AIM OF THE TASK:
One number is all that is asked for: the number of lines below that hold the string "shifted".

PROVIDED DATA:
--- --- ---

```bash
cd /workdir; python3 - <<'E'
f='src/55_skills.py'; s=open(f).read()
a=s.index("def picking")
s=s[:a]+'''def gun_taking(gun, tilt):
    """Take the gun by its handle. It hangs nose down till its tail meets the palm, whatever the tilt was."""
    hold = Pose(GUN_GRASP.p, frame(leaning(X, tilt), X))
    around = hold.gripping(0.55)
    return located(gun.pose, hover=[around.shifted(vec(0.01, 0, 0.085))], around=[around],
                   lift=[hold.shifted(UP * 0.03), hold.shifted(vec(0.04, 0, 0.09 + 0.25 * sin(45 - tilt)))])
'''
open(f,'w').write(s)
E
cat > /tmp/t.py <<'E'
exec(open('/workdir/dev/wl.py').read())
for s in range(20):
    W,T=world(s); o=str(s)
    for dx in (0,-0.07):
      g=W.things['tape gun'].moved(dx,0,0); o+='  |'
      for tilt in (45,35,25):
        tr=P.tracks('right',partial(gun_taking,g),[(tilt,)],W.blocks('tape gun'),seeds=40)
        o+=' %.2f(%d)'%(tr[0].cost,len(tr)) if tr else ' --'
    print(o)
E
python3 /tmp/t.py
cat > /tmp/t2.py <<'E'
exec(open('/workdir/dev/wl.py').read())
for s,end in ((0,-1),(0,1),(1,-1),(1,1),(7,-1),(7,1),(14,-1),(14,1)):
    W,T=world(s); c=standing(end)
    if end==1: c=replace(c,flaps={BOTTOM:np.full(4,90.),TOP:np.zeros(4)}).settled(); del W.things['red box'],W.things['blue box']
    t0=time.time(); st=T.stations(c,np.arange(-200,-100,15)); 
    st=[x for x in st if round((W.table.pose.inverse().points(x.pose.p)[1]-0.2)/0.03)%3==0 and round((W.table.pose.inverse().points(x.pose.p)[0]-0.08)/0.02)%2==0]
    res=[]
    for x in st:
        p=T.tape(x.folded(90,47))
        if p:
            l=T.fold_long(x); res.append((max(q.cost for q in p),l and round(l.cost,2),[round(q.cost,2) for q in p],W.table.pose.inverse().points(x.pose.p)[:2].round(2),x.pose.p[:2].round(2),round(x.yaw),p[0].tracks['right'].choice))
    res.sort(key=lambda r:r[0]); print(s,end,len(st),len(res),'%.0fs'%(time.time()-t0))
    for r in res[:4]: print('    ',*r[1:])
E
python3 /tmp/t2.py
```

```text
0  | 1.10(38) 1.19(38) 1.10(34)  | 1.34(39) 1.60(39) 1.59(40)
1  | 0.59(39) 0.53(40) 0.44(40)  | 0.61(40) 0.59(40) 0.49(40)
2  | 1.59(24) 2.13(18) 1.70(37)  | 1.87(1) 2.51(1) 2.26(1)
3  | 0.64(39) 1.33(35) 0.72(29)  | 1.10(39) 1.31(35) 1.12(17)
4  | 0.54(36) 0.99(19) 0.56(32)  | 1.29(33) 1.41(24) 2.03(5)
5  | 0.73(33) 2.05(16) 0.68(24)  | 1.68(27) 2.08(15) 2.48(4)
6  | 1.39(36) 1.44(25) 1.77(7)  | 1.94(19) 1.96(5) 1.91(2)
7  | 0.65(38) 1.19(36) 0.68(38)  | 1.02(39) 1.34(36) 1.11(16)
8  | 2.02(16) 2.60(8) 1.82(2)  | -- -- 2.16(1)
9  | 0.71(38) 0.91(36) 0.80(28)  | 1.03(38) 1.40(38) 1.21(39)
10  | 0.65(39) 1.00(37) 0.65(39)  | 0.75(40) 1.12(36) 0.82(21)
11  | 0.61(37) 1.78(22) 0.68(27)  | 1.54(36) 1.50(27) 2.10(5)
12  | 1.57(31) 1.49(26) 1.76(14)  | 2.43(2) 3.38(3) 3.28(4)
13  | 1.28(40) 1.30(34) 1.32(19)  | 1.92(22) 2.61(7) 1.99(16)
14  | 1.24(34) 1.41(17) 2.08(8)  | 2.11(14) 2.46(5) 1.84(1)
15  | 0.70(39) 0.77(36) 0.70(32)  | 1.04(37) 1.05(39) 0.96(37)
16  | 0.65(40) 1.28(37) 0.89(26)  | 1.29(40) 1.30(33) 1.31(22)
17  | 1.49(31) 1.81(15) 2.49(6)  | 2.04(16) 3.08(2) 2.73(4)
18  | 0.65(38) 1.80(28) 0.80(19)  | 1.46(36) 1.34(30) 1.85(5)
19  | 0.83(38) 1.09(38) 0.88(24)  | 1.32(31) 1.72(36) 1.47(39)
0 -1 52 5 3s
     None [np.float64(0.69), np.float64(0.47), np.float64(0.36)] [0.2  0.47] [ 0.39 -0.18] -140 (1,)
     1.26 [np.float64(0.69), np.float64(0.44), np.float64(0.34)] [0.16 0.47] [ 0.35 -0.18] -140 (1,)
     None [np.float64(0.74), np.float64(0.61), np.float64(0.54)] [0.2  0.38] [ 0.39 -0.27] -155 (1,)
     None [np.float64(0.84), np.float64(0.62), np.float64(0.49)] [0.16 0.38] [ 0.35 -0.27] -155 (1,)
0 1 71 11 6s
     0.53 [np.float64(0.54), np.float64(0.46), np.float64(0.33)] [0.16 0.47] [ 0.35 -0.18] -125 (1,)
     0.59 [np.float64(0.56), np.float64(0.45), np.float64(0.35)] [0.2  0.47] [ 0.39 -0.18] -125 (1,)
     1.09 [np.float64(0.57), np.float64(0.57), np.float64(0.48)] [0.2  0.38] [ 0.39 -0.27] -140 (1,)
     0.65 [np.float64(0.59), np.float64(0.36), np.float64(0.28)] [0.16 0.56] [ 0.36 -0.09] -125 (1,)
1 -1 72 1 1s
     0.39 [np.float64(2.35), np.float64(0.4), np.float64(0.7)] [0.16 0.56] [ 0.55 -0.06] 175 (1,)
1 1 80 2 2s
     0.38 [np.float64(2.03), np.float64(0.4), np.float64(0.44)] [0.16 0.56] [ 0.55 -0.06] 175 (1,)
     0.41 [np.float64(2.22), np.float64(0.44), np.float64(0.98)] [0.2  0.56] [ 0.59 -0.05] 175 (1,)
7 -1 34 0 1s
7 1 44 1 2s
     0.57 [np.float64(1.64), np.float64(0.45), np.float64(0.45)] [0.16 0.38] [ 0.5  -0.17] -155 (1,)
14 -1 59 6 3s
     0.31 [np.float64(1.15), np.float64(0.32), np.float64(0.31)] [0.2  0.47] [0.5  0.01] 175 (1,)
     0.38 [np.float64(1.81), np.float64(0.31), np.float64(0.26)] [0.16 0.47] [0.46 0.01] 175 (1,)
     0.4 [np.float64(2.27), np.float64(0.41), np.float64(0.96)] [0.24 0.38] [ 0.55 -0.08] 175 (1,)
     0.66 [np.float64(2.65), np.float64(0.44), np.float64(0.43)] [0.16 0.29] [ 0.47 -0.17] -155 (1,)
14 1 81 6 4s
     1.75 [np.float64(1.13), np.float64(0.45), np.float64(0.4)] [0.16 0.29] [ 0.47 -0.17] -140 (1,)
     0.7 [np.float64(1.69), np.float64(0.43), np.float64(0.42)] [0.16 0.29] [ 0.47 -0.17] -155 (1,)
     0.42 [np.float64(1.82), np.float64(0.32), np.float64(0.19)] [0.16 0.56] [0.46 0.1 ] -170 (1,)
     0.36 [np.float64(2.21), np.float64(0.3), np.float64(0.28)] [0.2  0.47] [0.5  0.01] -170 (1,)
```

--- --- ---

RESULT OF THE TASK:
2